La pregunta fue formulada en un tono tan autoritario que el desconsolado canónigo se sobresaltó: había creído oír al obispo en persona. Suspiró y contó:
– Habíamos llegado ante las puertas de Thorn. Hacía un calor infernal. Como de costumbre, la ceremonia de la entrega de las llaves se hacía interminable, y el burgomaestre seguía y seguía con su discurso. Siempre el mismo, ya sabe…
Los dos hombres no pudieron evitar una sonrisa.
– Y como siempre, monseñor se impacientaba. Como siempre, pidió una copa de tokay muy frío mezclado con malvasía. Inmediatamente después de haberlo bebido de un trago, a su manera inimitable…
Sculteti hizo el gesto de un hombre bebiendo a chorro. Luego, el recuerdo le arrancó un sollozo. La imagen de Lucas bebiendo se había fijado en su memoria.
– Siga, por favor -dijo Copérnico en tono paternal.
– Inmediatamente después, se retorció con fuertes dolores de vientre.
– ¿Quién le sirvió la bebida?
– Su nuevo boticario. Interrogamos sin contemplaciones a ese individuo, y no costó nada hacerle confesar que había sido él quien puso el veneno en la copa. Ese canalla es un italiano, del séquito de la reina…
– ¿De la reina de Polonia? ¿De Bona Sforza? ¿Quién lo contrató?
– El administrador, como de costumbre, por recomendación del capellán de monseñor Lucas. Y ahí está la clave del asunto: fue Glimski quien presentó el boticario al capellán.
– ¡Ese imbécil! -gritó Nicolás.
– ¿Quién, Glimski?
– No, el capellán. Y yo no soy más que un burro pretencioso. Soy peor que ese necio. Mi deber de secretario y de médico era evitar que ocurriera una cosa así. ¡Soy un criminal! ¡He matado a mi tío! -Entonces, sin poder contenerse, Nicolás se derrumbó a su vez y gritó, entre sollozos-: ¡Soy un criminal, un imbécil criminal!
Sculteti puso sus manecitas regordetas sobre los anchos hombros de su antiguo discípulo y murmuró:
– Nicolás, amigo mío, eso es falso, usted no tiene ninguna culpa. Quítese esa idea de la cabeza, o le matará. Además, las últimas palabras de monseñor, antes de entregar su alma a Dios como buen cristiano, fueron para usted. Nunca un padre ha hablado con tanta ternura de su hijo. Me dijo: «Sculteti, mi fiel compañero, marcha a Cracovia de inmediato. Revienta tantos caballos como sea necesario. Llévate contigo lo más pronto posible a mi sobrino, por la fuerza si es necesario, a Frauenburg. Sobre todo, prohíbele que pida justicia al rey. Se perdería, porque es posible que la reina esté implicada en mi muerte. Mi desaparición no tiene importancia, pero la suya, Sculteti, la suya sería una calamidad para el mundo, para el porvenir, para la humanidad. ¿Sabes a quién has enseñado el latín y el álgebra, Sculteti?
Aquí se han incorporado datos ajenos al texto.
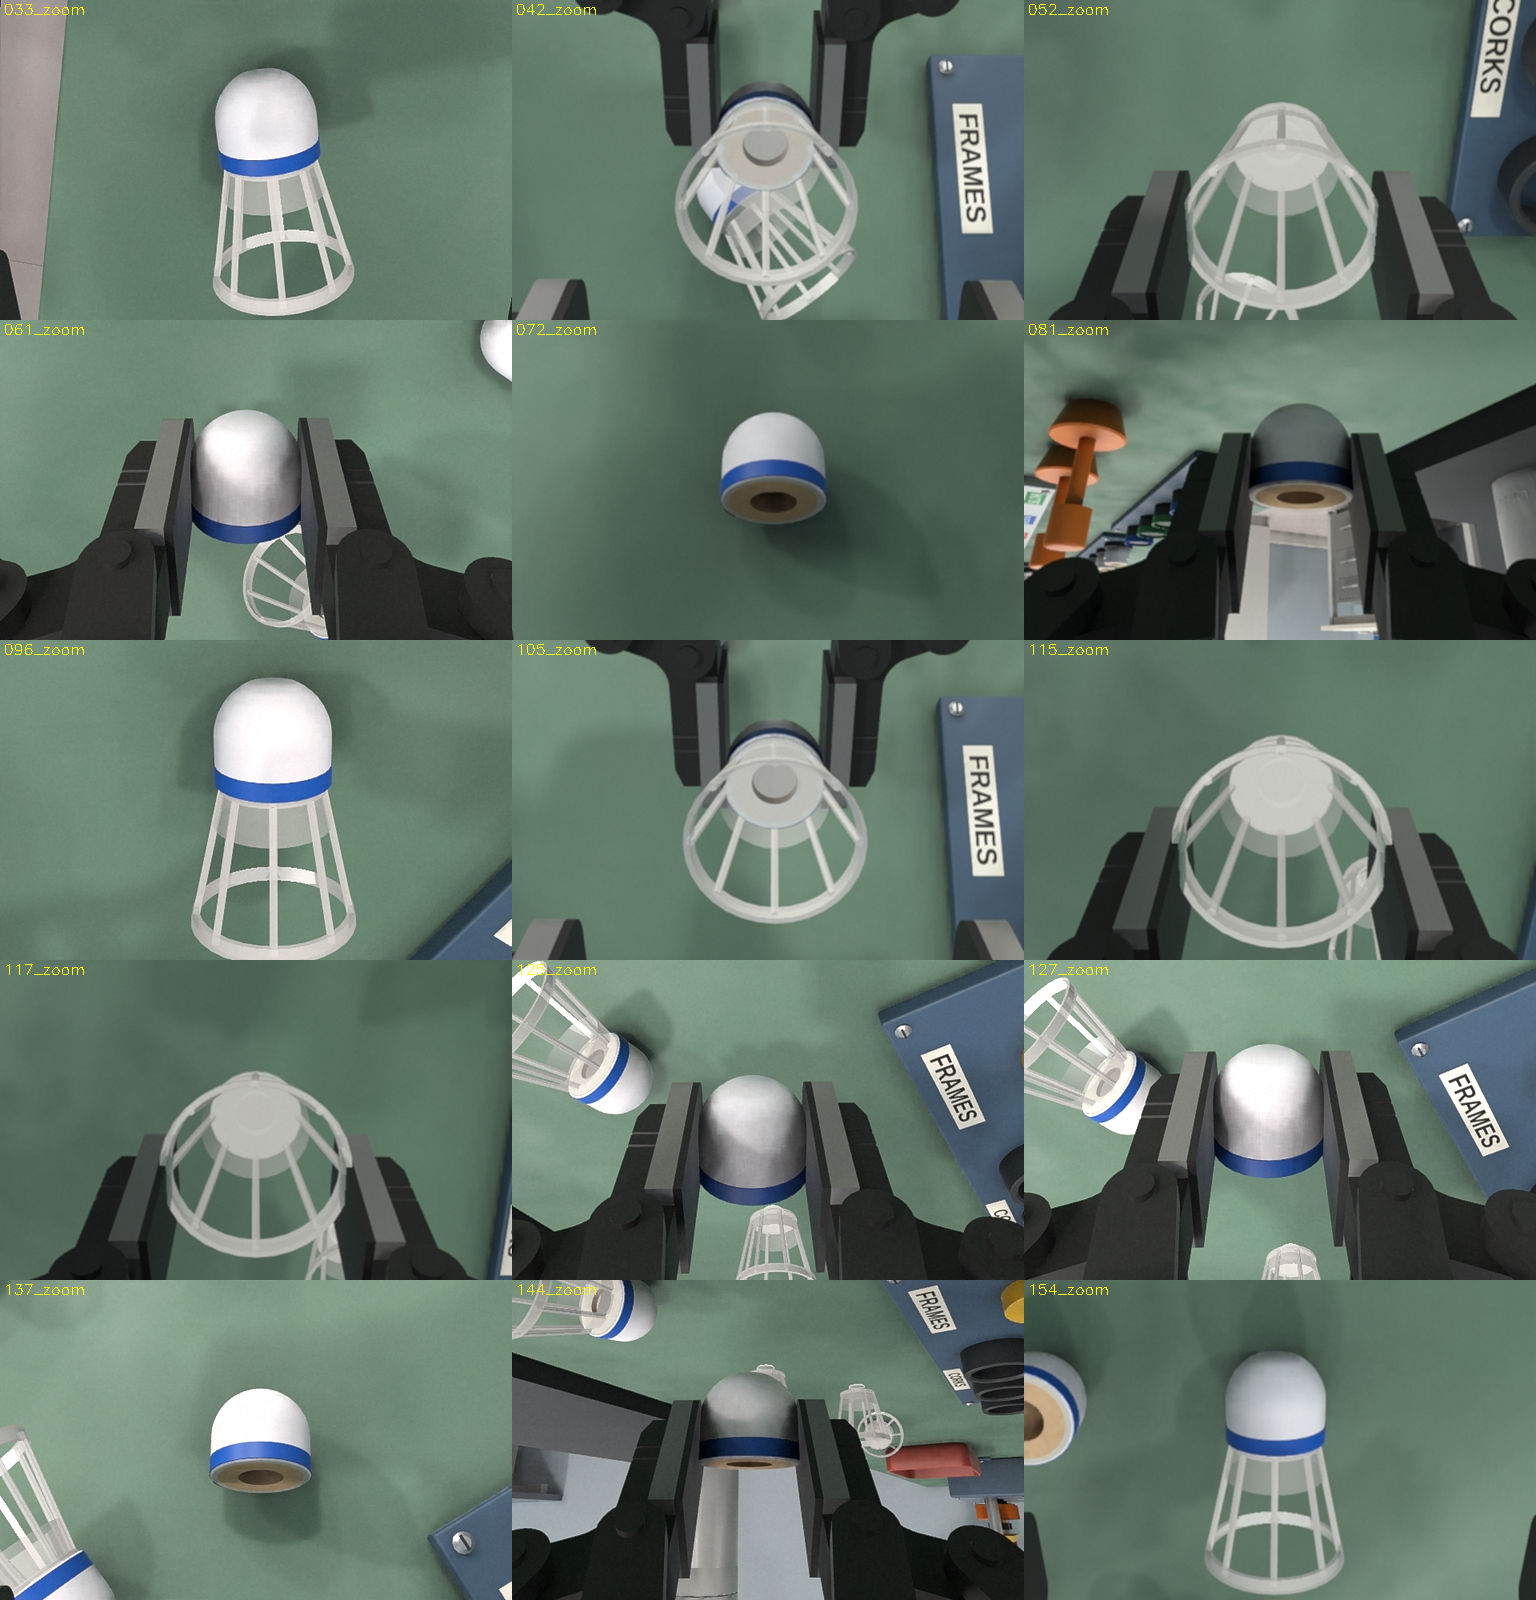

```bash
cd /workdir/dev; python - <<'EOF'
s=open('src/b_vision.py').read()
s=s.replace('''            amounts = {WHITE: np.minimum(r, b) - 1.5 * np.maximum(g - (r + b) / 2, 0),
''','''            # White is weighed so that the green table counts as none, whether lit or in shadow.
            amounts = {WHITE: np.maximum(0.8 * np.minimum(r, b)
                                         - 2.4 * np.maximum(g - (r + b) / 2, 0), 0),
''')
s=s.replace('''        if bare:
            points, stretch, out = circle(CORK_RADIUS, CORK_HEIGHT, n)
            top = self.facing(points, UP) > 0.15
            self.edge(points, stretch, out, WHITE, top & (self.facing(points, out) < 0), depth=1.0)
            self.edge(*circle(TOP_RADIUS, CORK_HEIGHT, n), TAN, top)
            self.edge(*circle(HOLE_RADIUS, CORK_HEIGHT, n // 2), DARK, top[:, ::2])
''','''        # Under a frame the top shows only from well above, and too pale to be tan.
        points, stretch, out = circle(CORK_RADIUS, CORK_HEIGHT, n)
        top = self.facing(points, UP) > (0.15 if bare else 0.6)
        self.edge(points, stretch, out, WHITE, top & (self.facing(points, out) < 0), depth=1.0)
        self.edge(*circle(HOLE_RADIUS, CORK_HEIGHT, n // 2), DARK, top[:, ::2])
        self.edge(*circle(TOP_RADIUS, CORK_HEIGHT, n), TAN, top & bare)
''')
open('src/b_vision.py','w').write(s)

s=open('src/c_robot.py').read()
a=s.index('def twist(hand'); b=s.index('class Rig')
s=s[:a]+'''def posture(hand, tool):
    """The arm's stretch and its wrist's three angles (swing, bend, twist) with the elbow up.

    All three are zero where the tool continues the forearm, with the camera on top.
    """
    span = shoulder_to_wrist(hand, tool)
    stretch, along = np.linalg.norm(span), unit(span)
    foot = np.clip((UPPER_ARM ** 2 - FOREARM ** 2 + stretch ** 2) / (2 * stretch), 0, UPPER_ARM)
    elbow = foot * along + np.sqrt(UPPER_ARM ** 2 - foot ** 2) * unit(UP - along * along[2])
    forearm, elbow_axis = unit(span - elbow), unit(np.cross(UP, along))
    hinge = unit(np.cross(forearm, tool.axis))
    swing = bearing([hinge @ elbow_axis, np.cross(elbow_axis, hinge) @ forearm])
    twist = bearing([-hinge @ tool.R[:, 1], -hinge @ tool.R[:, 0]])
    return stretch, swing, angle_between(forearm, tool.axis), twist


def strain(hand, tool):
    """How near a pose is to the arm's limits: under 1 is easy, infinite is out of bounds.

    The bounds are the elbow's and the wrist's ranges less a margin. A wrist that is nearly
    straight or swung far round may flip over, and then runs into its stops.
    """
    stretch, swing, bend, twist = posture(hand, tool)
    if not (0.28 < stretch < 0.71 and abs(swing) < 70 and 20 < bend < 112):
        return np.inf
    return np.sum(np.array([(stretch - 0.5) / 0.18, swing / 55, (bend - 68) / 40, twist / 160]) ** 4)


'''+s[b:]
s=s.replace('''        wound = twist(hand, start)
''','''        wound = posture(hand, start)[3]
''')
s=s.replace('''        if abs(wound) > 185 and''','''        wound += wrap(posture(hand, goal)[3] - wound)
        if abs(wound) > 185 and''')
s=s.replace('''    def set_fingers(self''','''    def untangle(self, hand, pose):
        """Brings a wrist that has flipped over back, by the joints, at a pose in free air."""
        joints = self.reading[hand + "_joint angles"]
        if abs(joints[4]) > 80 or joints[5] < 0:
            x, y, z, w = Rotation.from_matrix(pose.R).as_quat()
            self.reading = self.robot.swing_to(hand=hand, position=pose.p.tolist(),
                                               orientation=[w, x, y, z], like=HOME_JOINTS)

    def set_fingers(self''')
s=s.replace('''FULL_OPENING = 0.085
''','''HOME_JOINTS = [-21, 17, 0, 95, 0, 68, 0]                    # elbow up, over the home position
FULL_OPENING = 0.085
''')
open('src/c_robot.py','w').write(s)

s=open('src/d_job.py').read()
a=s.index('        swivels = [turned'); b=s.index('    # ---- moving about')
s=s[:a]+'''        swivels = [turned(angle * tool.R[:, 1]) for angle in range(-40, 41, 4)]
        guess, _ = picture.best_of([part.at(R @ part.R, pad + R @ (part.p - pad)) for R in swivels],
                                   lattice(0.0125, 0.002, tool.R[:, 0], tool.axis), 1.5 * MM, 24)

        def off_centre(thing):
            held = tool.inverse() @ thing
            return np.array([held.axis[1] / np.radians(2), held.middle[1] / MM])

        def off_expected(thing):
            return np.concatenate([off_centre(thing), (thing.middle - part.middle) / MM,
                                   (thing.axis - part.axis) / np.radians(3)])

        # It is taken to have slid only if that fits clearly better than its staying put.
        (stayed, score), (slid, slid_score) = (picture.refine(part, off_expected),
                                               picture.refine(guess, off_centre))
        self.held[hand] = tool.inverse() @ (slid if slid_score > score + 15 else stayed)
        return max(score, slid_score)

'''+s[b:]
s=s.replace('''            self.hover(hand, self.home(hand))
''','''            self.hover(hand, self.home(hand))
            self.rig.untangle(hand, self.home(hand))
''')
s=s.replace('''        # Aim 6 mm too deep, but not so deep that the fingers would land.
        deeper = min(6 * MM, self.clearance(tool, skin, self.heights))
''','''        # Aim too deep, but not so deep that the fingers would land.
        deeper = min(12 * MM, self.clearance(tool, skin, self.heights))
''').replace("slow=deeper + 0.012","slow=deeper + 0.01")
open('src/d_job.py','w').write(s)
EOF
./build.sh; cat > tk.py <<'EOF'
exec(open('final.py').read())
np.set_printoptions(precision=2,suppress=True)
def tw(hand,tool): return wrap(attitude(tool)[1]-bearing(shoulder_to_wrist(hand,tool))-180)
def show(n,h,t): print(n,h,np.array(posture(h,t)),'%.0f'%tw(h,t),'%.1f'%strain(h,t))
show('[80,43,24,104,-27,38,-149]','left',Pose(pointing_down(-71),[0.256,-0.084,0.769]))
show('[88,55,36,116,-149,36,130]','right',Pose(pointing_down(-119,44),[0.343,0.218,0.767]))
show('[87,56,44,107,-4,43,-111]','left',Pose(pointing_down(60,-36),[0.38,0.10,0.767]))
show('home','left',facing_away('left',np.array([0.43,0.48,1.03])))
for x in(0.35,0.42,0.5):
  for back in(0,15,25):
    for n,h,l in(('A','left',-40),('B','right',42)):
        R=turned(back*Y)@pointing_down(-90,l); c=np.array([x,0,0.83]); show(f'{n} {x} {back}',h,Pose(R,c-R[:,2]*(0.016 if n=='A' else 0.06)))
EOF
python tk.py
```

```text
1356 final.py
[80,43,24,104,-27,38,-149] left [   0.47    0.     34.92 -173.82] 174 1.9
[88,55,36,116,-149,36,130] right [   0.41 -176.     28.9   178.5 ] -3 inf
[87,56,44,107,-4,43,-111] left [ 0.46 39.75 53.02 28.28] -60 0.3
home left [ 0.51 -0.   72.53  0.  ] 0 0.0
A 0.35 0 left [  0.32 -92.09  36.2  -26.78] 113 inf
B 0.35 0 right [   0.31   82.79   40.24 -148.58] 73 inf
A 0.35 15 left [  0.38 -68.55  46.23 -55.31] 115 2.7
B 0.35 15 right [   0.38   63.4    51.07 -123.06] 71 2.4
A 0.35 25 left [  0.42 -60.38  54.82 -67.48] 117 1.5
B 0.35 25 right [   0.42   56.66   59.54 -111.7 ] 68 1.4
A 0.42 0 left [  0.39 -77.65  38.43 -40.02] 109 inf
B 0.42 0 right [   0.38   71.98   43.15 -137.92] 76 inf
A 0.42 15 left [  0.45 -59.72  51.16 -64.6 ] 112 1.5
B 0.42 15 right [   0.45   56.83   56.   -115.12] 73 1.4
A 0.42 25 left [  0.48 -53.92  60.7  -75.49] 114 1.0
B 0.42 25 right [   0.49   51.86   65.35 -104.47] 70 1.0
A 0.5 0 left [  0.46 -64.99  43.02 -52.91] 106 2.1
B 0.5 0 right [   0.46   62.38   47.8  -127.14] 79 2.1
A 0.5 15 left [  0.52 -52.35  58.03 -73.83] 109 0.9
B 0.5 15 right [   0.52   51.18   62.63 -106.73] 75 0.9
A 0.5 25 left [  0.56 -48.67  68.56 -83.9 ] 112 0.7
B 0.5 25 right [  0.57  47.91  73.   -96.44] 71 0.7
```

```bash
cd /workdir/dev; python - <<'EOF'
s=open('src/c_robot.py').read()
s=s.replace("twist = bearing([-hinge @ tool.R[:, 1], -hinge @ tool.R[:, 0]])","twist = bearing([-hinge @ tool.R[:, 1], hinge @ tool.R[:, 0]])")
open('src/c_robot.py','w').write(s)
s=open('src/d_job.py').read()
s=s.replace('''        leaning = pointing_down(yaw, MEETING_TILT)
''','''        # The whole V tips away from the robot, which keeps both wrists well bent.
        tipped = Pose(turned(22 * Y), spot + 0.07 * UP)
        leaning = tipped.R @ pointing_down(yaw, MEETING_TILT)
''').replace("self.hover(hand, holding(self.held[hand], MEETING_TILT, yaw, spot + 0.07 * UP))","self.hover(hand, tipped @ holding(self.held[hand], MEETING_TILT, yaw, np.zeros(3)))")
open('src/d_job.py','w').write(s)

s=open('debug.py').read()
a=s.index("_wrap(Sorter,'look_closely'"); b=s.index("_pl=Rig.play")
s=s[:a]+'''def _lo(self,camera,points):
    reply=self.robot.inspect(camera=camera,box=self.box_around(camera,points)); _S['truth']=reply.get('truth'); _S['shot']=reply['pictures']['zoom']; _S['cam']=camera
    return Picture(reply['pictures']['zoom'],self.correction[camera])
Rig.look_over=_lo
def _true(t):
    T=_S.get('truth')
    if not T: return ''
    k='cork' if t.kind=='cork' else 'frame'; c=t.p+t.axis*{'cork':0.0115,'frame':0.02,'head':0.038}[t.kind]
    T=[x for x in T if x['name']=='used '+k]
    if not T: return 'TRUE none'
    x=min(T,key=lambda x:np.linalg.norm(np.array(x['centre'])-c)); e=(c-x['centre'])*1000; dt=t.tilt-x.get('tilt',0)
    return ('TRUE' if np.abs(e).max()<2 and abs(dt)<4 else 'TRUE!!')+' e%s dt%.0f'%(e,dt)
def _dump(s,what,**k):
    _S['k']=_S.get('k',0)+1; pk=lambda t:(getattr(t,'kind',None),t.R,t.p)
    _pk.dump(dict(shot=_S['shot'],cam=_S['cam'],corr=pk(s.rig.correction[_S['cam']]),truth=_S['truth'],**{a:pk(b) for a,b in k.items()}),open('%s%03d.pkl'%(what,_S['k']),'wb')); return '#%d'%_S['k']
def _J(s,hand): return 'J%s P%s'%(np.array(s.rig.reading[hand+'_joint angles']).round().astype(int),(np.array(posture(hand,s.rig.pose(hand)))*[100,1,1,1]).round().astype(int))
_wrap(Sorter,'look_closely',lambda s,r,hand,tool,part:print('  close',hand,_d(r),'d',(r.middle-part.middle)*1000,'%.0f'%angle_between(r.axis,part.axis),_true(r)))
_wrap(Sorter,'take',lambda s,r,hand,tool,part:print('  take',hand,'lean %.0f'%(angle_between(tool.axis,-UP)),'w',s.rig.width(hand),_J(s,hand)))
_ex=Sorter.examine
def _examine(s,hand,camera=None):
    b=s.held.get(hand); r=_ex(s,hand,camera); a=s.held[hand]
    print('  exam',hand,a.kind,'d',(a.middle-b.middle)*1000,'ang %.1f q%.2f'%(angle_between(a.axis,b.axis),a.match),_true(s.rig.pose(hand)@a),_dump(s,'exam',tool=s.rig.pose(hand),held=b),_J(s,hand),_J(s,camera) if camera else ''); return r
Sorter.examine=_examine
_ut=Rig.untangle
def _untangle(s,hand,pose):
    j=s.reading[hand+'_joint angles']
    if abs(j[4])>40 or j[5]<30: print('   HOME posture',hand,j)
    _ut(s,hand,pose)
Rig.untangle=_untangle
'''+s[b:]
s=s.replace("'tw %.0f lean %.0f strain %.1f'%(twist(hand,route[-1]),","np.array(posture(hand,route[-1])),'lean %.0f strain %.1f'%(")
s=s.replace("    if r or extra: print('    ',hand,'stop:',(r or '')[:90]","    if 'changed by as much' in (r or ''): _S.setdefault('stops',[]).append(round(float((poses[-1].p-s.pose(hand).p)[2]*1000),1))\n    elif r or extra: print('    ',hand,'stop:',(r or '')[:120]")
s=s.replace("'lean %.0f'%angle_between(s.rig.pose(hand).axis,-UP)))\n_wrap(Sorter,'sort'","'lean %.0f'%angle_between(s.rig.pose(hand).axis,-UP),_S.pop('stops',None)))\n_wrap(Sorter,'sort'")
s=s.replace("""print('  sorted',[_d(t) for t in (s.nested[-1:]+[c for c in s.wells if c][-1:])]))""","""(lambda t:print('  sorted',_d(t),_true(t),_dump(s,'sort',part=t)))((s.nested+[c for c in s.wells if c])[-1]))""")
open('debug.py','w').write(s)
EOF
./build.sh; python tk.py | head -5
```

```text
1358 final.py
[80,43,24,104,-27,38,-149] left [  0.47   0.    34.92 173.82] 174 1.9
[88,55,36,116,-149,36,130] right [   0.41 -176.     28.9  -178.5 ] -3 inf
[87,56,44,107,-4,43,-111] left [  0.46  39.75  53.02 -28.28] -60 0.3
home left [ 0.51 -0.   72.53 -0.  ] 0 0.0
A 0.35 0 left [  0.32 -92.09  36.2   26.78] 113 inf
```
Al mayor genio de su época. Y yo, ah, maldito sea yo, junker obtuso, le he arrastrado a mis sórdidas intrigas, a mis querellas ridículas en lugar de dejar que se abriera la flor más bella de los tiempos modernos, esa flor única de verdad. Sálvalo, Sculteti, y álzalo hasta el panteón del siglo, a plena luz. Márchate ahora, y di a ese pícaro que le he querido más que a nadie en este mundo, y que ha sido mi único orgullo.»